Okay, I do have one confession to make. I didn't really hit the "last spike". I just pretended to. It makes for a better photo op.

Monday, May 28, 2007

Kinley, SK


One of my favourite scenes in Saskatchewan is the combination of telephone lines and grain elevators. This photo taken of the Kinley elevator depicts this view nicely.

Saturday, May 26, 2007

Saskatoon-Floral


Did you know that the great hockey legend, Gordie Howe, was born in Floral, Saskatchewan? Floral used to be a hamlet just east of Saskatoon. As Saskatoon grew, Floral slowly disappeared. I'm surprised there's not a marker to show where Gordie Howe was born. It would make a great tourist draw, don't you think?
Now even the lone elevator that survived over the years has disappeared.
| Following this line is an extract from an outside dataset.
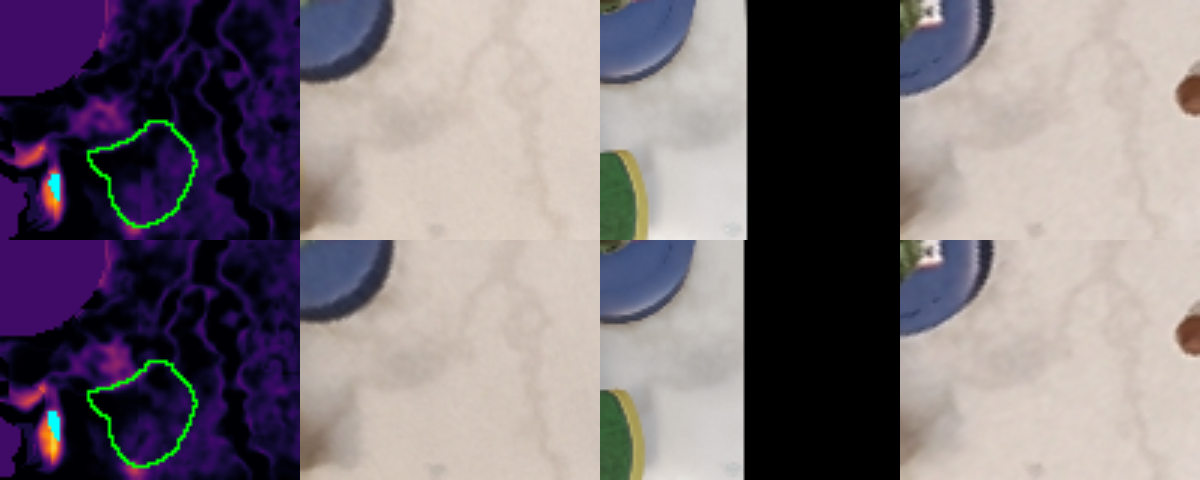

Here's a photo of the elevator at Floral that stood until 2003.

Sunday, May 13, 2007

Chaplin, SK


When I was taking photos of elevators I tried to find different situations to make the photos more interesting and contextual. Most of the time nothing was going on at or near the elevators. This past fall was during harvest season, so this photo in Chaplin, SK was of interest--trucks are lined up to unload their loads of grain.